And he turned behind me. I couldn't breathe.

I was laughing so hard.

Cruel.

It's one of my...

Bob Zemeckis on that,

he never cuts to the outside of the plane.

That's what of the reasons why that plane crashes is good. It's just from the perspective of inside the plane.
Yeah, really cool. No eye of God kind of stuff.
That's Bob. Now, Tom, with all of your incredible set experience, was that what drew you? Was it part of what drew you to the director's chair? Just the effort to sort of streamline things because you knew probably more than a lot of the directors you may have been working with? No, I think directing, that becomes sort of a bit of an ego thing because you become convinced that you know more than you actually do.

But seriously.

But then you try it and you're like, oh my God, this is hard.

I believe every actor should direct.

I think every director should have to act. I think we should all be writing and producing because you find out how hard it is to do

that other job.

For sure.

From an actor's perspective, it's like, you know, you got somebody saying, uh, that was pretty good. Try it again.
And you want to say to him, do you realize I'm on a horse weeping because my dog died and I'm trying to remember six pages of dialogue at the same, do you realize it's a little harder than it is? Man, let's try it again. That along with the same thing of an actor saying, hey, are we going to shoot this or what? Are we shooting or what? Right.
You have to realize that everybody has nine million things going on inside their head. And also, look, we're all storytellers.
At some point, we can have a sense of what might fit into our mouths a little bit better and maybe some options. It goes back to the thing Dan Sullivan always said, which have an idea in your pocket.
Have something that you can come out and say, this isn't on the page, but let me show you something else here. So since you have directed, when you do come to the set as an actor with an idea in your pocket, are you sensitive to that there might actually be a plan in place that that director and that crew has been working on for weeks and that your idea might disassemble the house of cards? Might suck.
There might not be room for it. So then you try it once and they say, don't do that.
And then you don't do it. Right.
You know, it's pretty relatively easy stuff. Is that desire to direct still burning in you? I can't say that I have the instinctive powers of being a director.
As an actor, I think I know what I want to do. I read it and I say, I know what direction I'll go to.
Directing is a... Directing requires a fidelity and a patience and an ability to communicate.
After I've done it, I've directed two feature films. I've directed a number of episodes of the miniseries that we've done.
And I like those because I wrote them more.

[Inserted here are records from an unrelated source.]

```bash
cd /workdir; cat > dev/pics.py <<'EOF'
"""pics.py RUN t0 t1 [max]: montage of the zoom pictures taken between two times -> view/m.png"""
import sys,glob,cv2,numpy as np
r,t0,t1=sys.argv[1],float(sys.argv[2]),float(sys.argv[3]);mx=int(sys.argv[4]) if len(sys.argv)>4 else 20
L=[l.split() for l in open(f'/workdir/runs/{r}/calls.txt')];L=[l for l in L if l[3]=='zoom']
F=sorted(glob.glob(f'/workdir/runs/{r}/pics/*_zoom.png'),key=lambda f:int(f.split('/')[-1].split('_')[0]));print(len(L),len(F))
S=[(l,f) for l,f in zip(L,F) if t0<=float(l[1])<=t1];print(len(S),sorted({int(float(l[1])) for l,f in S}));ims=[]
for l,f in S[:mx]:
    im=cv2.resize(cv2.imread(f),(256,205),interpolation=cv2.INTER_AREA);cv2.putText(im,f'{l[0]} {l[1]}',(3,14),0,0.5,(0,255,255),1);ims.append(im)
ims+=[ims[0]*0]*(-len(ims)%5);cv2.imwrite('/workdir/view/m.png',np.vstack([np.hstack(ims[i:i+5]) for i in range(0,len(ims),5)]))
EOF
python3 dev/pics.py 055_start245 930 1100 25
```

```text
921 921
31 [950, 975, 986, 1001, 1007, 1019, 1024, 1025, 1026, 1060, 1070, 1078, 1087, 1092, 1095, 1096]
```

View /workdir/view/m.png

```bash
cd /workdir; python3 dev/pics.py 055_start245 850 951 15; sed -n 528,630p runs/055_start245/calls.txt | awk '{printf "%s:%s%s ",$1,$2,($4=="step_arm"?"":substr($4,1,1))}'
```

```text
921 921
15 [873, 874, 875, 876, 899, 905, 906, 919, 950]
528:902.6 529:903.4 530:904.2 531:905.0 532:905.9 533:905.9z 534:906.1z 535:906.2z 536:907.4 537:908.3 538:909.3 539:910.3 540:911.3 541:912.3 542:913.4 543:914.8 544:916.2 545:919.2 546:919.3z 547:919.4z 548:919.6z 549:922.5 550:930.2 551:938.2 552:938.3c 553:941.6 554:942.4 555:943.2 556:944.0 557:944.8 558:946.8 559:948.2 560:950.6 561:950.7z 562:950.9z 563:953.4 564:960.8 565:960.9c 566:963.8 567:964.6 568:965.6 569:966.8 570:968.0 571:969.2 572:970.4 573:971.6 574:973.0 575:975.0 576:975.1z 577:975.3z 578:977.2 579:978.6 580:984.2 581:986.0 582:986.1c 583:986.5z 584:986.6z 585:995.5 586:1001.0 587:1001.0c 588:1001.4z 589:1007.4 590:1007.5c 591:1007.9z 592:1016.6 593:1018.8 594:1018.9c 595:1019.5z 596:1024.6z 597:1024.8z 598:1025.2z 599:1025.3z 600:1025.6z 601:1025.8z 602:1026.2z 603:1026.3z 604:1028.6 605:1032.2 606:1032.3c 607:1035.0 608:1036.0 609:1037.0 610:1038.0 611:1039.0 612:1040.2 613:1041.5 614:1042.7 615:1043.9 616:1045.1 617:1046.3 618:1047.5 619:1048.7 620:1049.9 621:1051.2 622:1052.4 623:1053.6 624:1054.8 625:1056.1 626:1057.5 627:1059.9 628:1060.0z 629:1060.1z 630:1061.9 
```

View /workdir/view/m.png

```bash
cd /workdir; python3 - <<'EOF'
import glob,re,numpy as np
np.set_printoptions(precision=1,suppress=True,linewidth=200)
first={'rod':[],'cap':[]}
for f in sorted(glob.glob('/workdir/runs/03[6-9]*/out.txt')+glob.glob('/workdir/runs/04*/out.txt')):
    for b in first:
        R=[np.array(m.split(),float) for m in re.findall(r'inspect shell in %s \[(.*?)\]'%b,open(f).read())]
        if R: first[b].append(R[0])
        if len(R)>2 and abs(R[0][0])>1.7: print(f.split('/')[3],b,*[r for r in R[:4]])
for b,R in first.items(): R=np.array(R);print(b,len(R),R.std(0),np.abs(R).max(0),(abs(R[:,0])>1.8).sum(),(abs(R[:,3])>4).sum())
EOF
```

I wrote on them at the same time.
But I think directors more so than myself as an actor, they're born into it. You have to think it's the greatest job in the world.
Yeah. And oftentimes it's not.
Yeah. Do you enjoy the producing part of it all with what you guys have done? I don't really produce.
Well, but you guys churn out. It's really – you shouldn't slough over it.
It's the alliances that I make with other people that really do all the work. But the amount of – you're incredibly prolific as a producer.
You and Gary at Platonia. I mean, you've employed an incredible amount of people.
You've put a lot of product out there. That's not easy, and it's incredibly admirable.
Well, I'm very lucky because we have extremely good people, and we do, you know, we have a kind of like a clubhouse office where we lean in each other's doorway and say, you know, is this really a feature film, guys? I'm not so sure it's a feature film. Shouldn't it be like a 12-part miniseries instead so we can really examine the theme? And then you make nothing but a ton of alliances.
But here's, I'm not a producer because this is what producers do every day. They get on the phone and they try to convince somebody to do something they do not want to do.
Right. Or they tell somebody on the phone that there's no way that they are going to do what that person on the phone really wants to do.
That's pretty much it. It's that dichotomy.
I always just say, sure, no matter what they're saying. We'll be right back.
This episode is supported by FX's Dying for Sex, starring Michelle Williams and Jenny Slate. Inspired by a true story, this series follows Molly, who after receiving a terminal cancer diagnosis, decides to leave her husband and explore the full breadth of her sexual desires.
She gets the courage and support to go on this sex quest from her best friend Nikki, who stays by her side through it all. FX is Dying for Sex.
All episodes streaming April 4th on Hulu. Our show is sponsored by BetterHelp.
Hey guys, everybody should have a support system, right? Who's your support system? My support system, as you well know, talk about all the time, is Scotty. And of course, my two besties, Will and Jason.
Whenever I have a problem, an issue, I talk to them about it. And if they're not available, I will talk to a therapist.
And I've been going to therapy for a long time and it's always great. So think about your favorite leaders, mentors, and idols.
They don't have all the answers, but they do know when to ask questions or seek support from their community. In a society that glorifies hyper-independence, it's easy to forget that we're all better when we have a support system behind us.
Therapy can be a source of support for any area of your life. It's time to shift that focus from doing it all to knowing that we're better when we ask for help.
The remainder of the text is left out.